日経ビジネス2012年08月06日号
北九州市が日本製鐵、日本IBM、富士電機などと官営八幡製鉄所の跡地で約30軒の一般家庭と約50の事業所が参加して「スマートコミュニティー」実証プロジェクト。その内容は、需要家と新日鉄の天然ガス発電所や地区内に設置した太陽光パネルを結びつけ、エネルギーの有効活用を行うもの。
ここで注目されるのが、「デマンドレスポンス(需要応答)」と呼ぶ新しい電力調整技術。このデマンドレスポンスとは、電力の供給量に応じて需要家の行動を変化させ、家庭やビルなどの電力使用量をコントロールする技術。
このシステムの導入で、真夏の日中など需要がピークを迎える時間帯の電力使用量を15%減らすのが目的、例えば、翌日の予想最高気温を33度としたとき、午後1時~5時の電気料金を通常の5倍とするもので、午前中に掃除や洗濯を済ませるなど、需要予測で節電を促そうとするもの。
デマンドレスポンスにおけるダイナミックプライシングの方式には大きく分けて3種類ある。最も基本的なのが、例えば1キロワット時間当たり朝夕は10円、昼は30円、夜間は5円といったように時間帯ごとに事前に料金を決めておく時間帯別料金(TOU)。このほかに、夏の午後などピーク時の数倍以上に引き上げるピーク時料金(CPP)や、時間ごとなどのペースで刻々と料金変えるリアルタイム料金(RTP)の方法がある。
デマンドレスポンスの実証プロジェクトは北九州市のほか、横浜市や愛知県豊田市でも政府の補助を受けて順次動き出しつつあるよう。横浜市ではTOUとCPPに加えて、ピークタイムリベート(PTR)と呼ばれる方式も試す。

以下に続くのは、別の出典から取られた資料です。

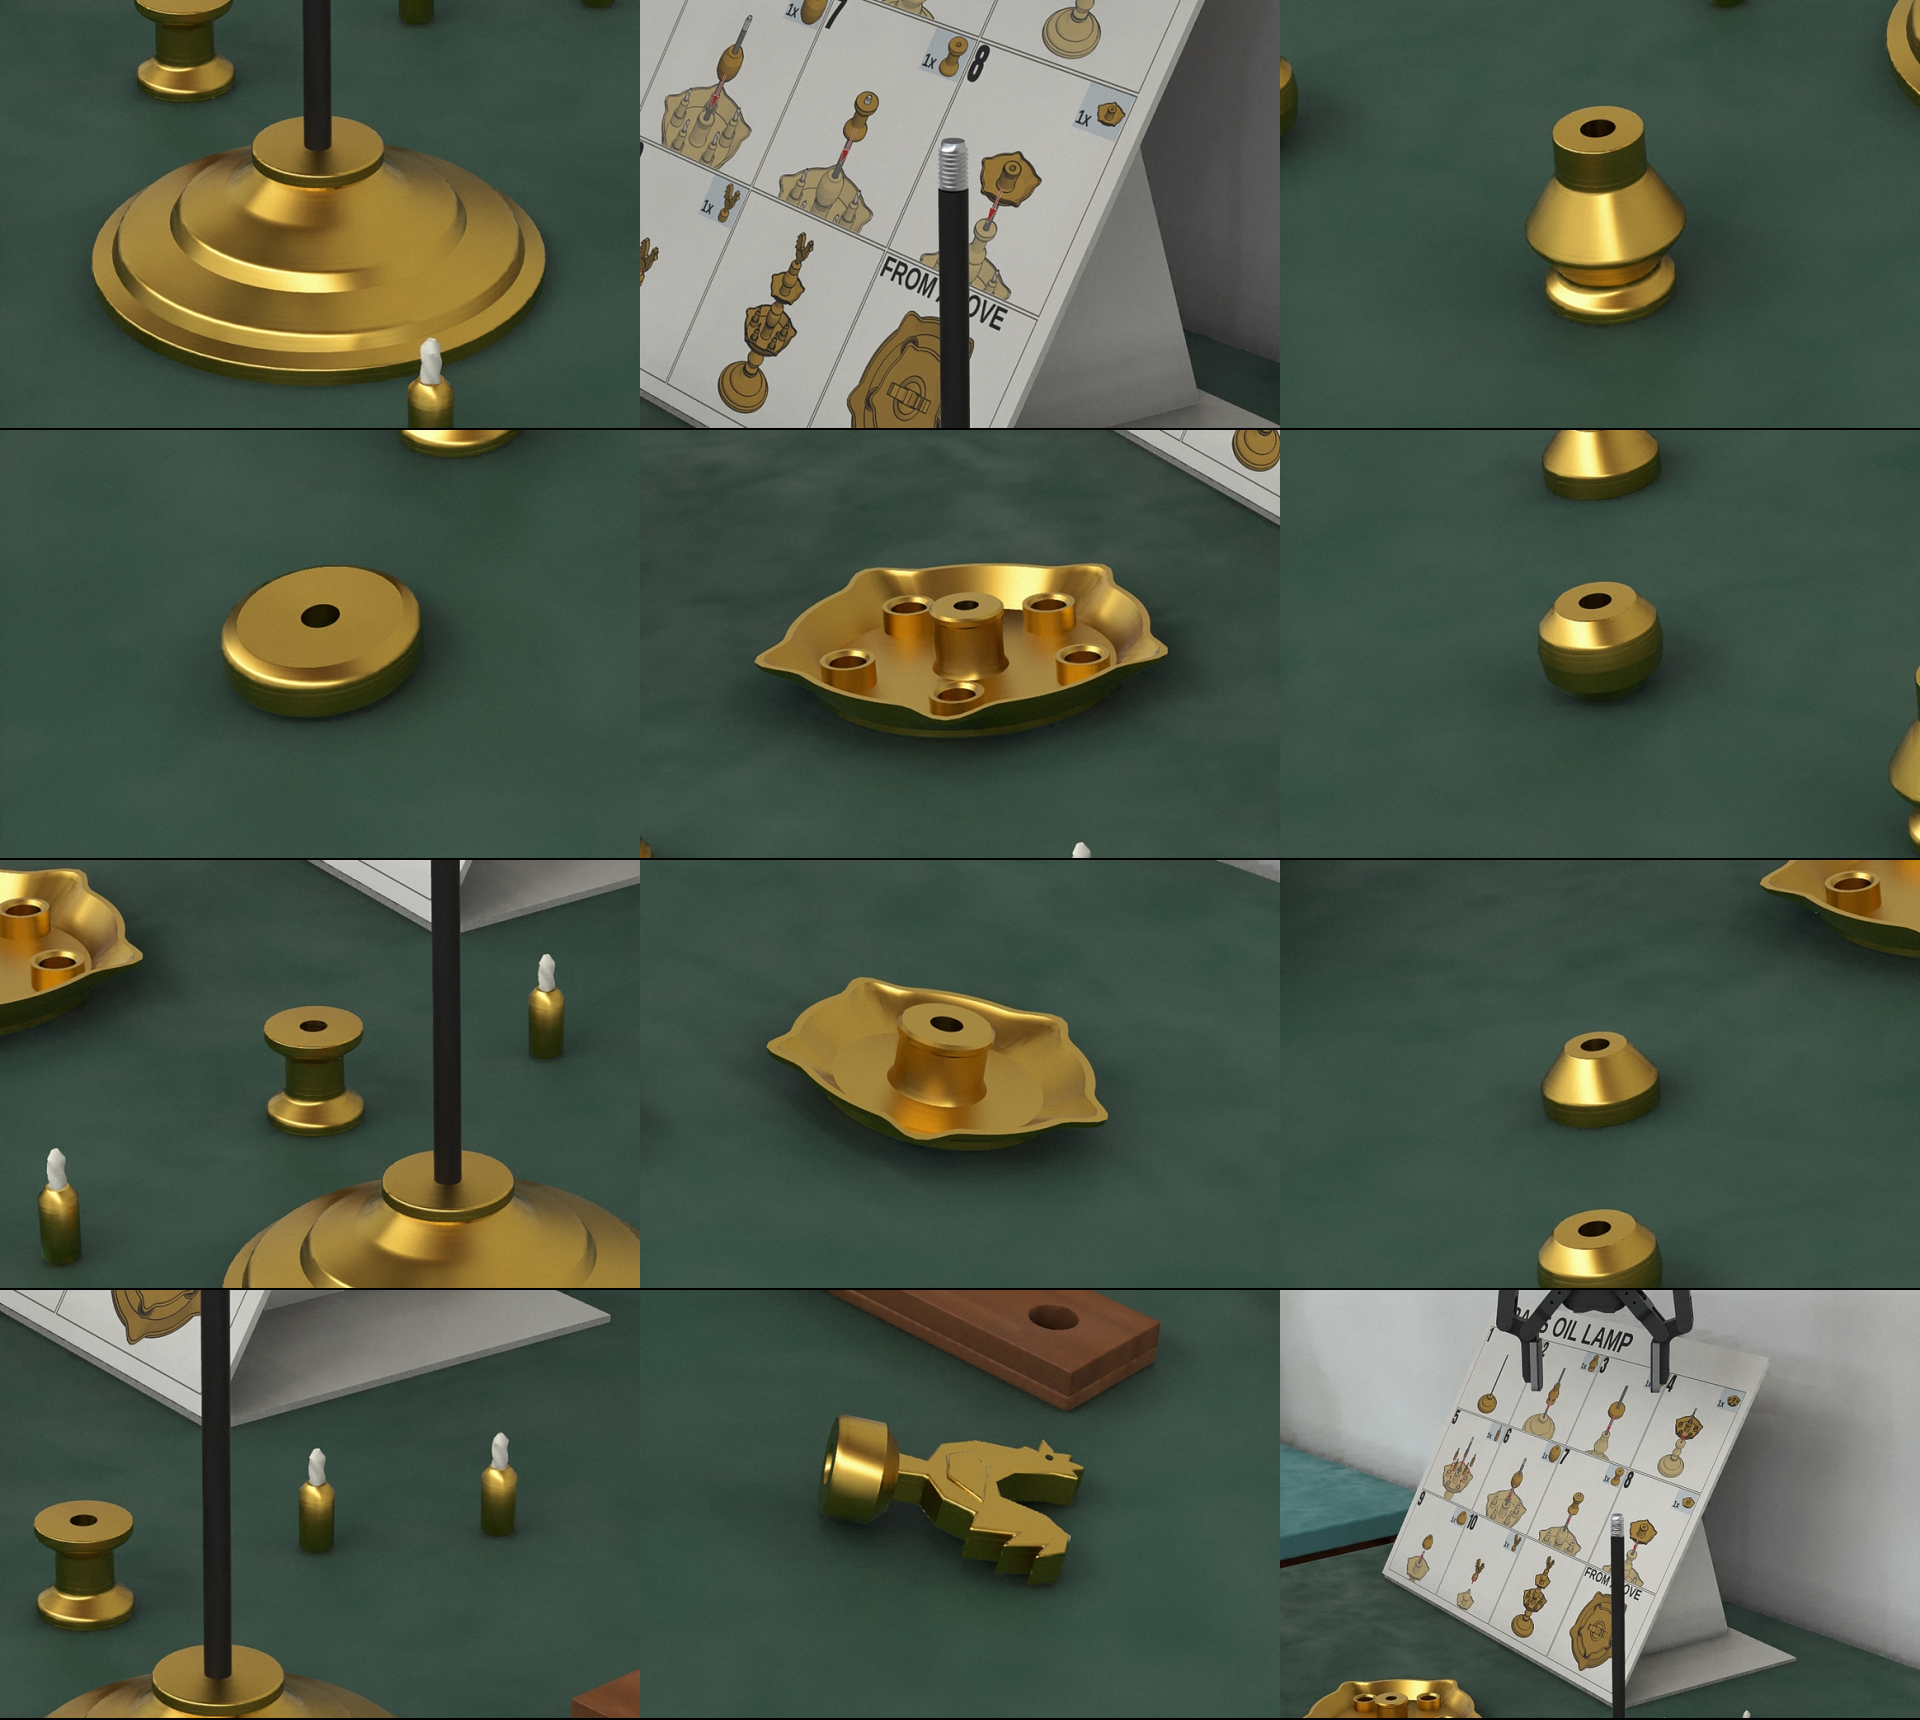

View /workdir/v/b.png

PTRは電気料金を変動させるのではなく、需給が逼迫した時間帯に節電した利用者に対して、お金など何らかのリベートを支払う仕組み。
コラム
日経ビジネス2011年12月19日号ではトヨタの特集を行っており、環境負荷が少なく、住む人に優しく、災害に強いスマートシティの構想に対して、トヨタは「できる限り関与をしていく」方針を示している。トヨタは、1975年に住宅に参入しており、米マイクロソフトなどIT企業との連携にも積極的で、未来のクルマ社会に向けた歩みとして、クルマは通信技術を介して、住宅や社会、人の暮らしとつながっていくとして、今後の新たな市場の街づくりに舵を切っていく。 またトヨタは、日経ビジネス2012年03月12日号でも三菱ケミカルホールディングス、東京大学、トヨタ自動車グループなどで太陽エネルギーを使い、人工光合成の実験に成功したと発表しており、水とCO2を原料として水素を取り出したり炭水化物を作り出すもので、今後10年かけて実用化を目指している。ちなみに水素は燃料電池に使われる。
このように自然エネルギーの活用は、今後エネルギー革命を起こすとともに、ピーク時で発電を行っていた効率の悪い発電や消費電力の見直しは、今後の新たな市場として注目される。これらの情報は今後も提供していきたい。